Luís Cláudio Villafañe: 'O machismo teve papel preponderante'

'Euclides (da Cunha) não pode, nem de longe, ser considerado racista, pois se autoidentificava com orgulho como mestiço'


02/07/2021 04:00 - atualizado 02/07/2021 09:01

(foto: ARQUIVO PESSOAL)
(foto: ARQUIVO PESSOAL)
Ao mesmo tempo em que desmistifica a figura histórica de Euclides da Cunha, ao mostrar seus equívocos pessoais e profissionais, o historiador e diplomata Luís Cláudio Villafañe G. Santos ressalta a importância de enxergar o escritor em seu contexto histórico logo no início da Primeira República. Pós-graduado em ciência política pela New York University, mestre e doutor em história pela Universidade de Brasília e embaixador do Brasil na Nicarágua desde 2017, Villafañe fala nesta entrevista ao Pensar do absurdo do massacre de sertanejos na Bahia.

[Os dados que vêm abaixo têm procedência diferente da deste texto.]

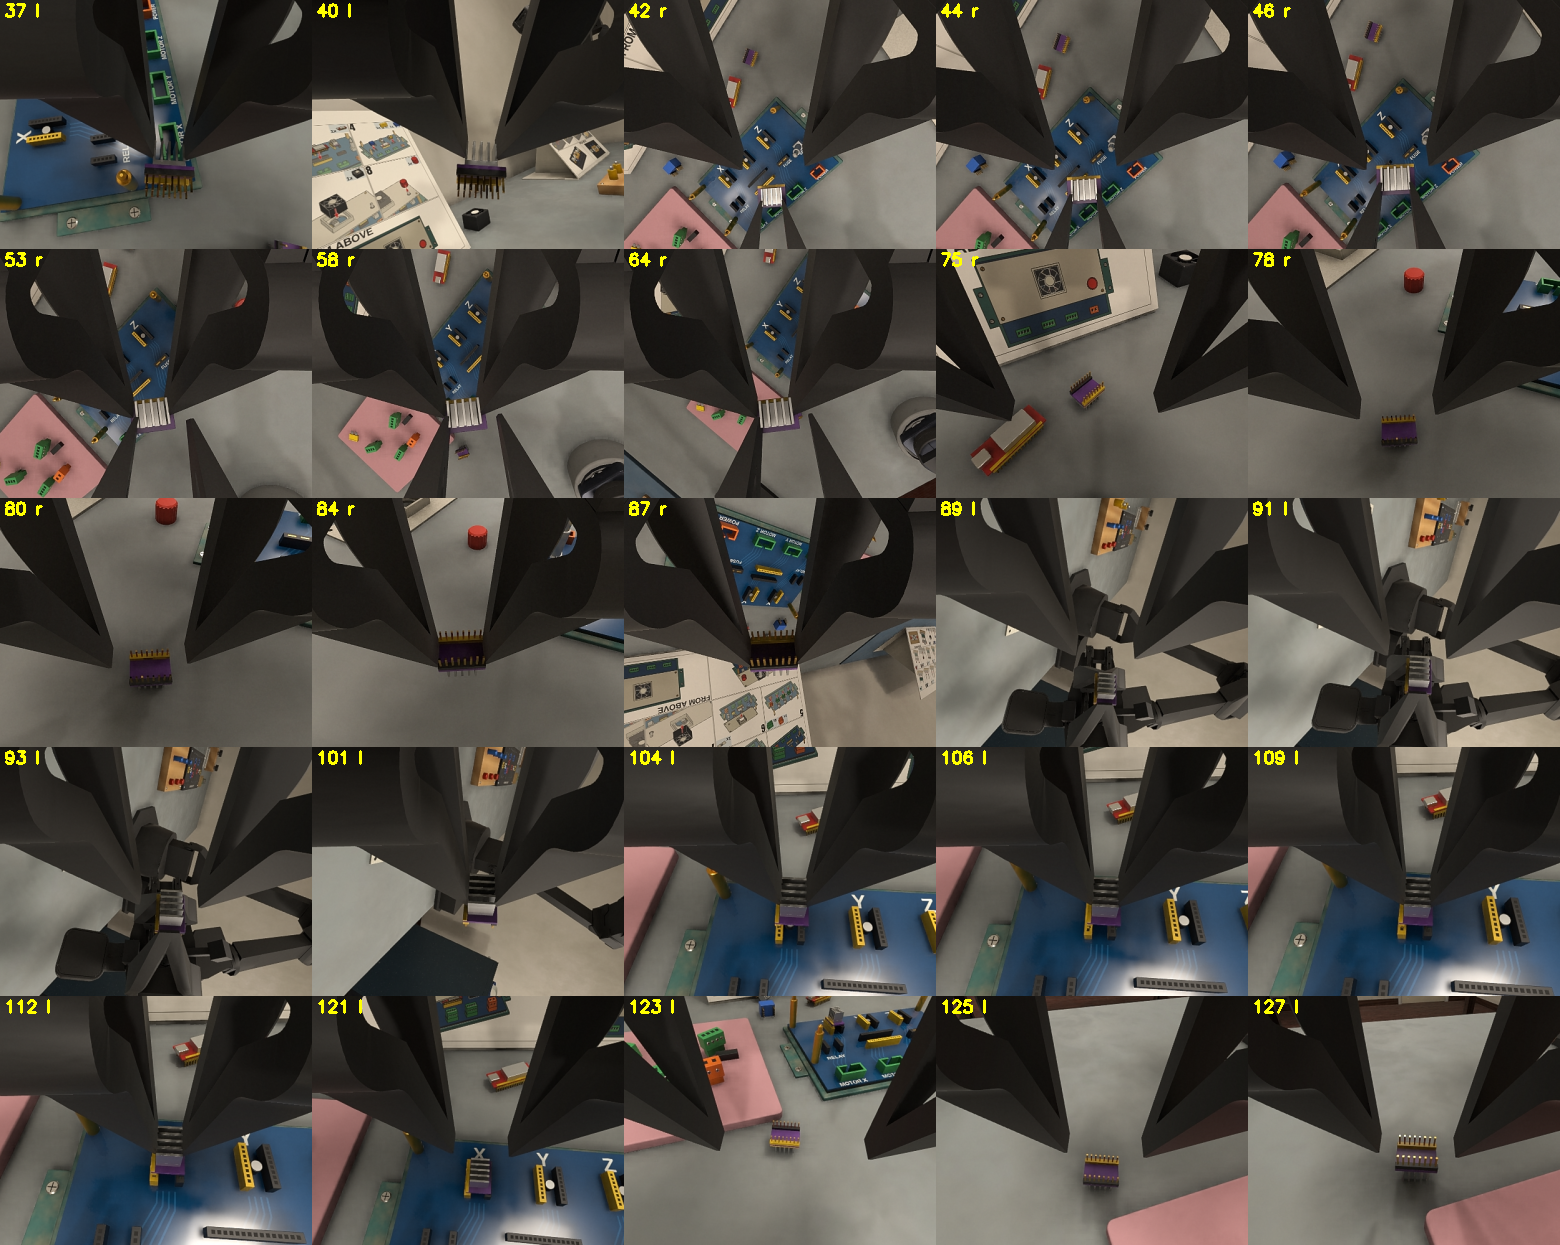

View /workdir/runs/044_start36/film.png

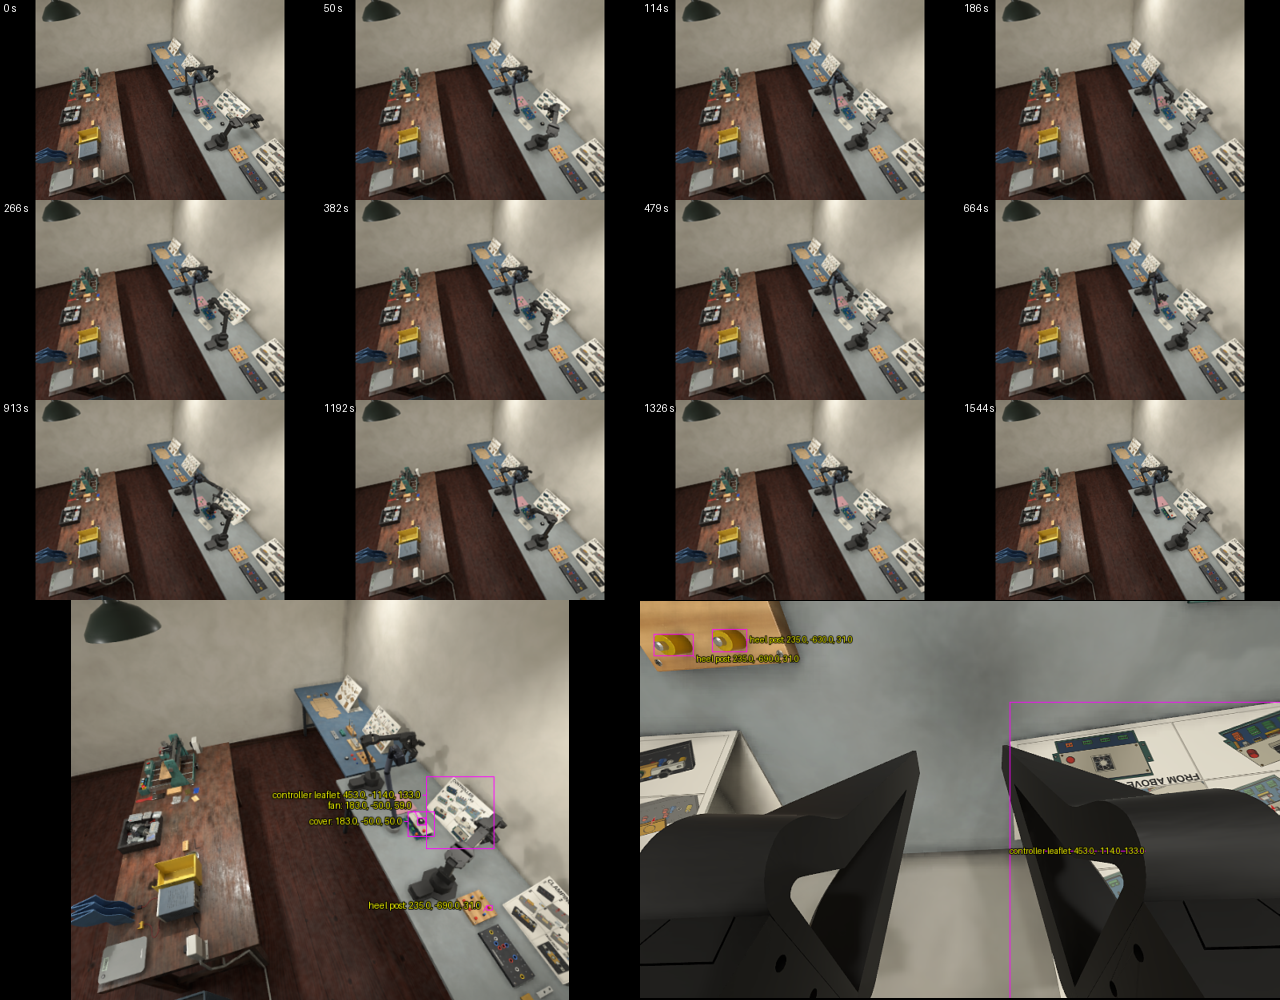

E também da contundente reação de Euclides diante da paixão extraconjugal de sua mulher, Ana, da qual não quis se separar, mesmo diante de todas as evidências de que o casamento já tinha acabado havia anos. “No momento do incidente, porém, o machismo e o sentido de honra desequilibrado tiveram papel preponderante. O marido traído teria mais que o direito, o dever de 'lavar a honra com sangue'”, diz o autor, que também escreveu “Juca Paranhos, o Barão do Rio Branco”, biografia de um dos homens públicos mais influentes do Brasil na virada dos séculos 19 e 20.

 

"Em vários momentos da história brasileira, a tese da ditadura, supostamente temporária, como 'atalho' ou uma exigência para a preservação da democracia, tem sido resgatada"

 

Seu livro desconstrói a figura histórica de Euclides da Cunha ao mostrar sua face de racismo, misoginia, plágio, defensor de intervenção militar e falso pioneirismo na denúncia do massacre em Belo Monte (Canudos). O que sobra, então, o escritor e o líder da expedição na Amazônia? Ou a vida e a obra de Euclides devem ser consideradas dentro daquele contexto histórico anacrônico?

Todos nós vivemos dentro dos limites impostos pelo tempo e pela sociedade em que nos tocou viver. Naturalmente, contudo, esses limites sempre serão elásticos o suficiente para que haja escolhas individuais e contradições. Em sua vida pessoal, Euclides não pode, nem de longe, ser considerado racista, pois se autoidentificava com orgulho como mestiço (de branco e índio) e manteve profícuas relações de afeto e admiração intelectual com negros como Teodoro Sampaio e Vicente de Souza, por exemplo. De forma contraditória, em “Os sertões” e outros textos promoveu teses, inclusive em muitos aspectos já ultrapassadas, de um racismo supostamente científico.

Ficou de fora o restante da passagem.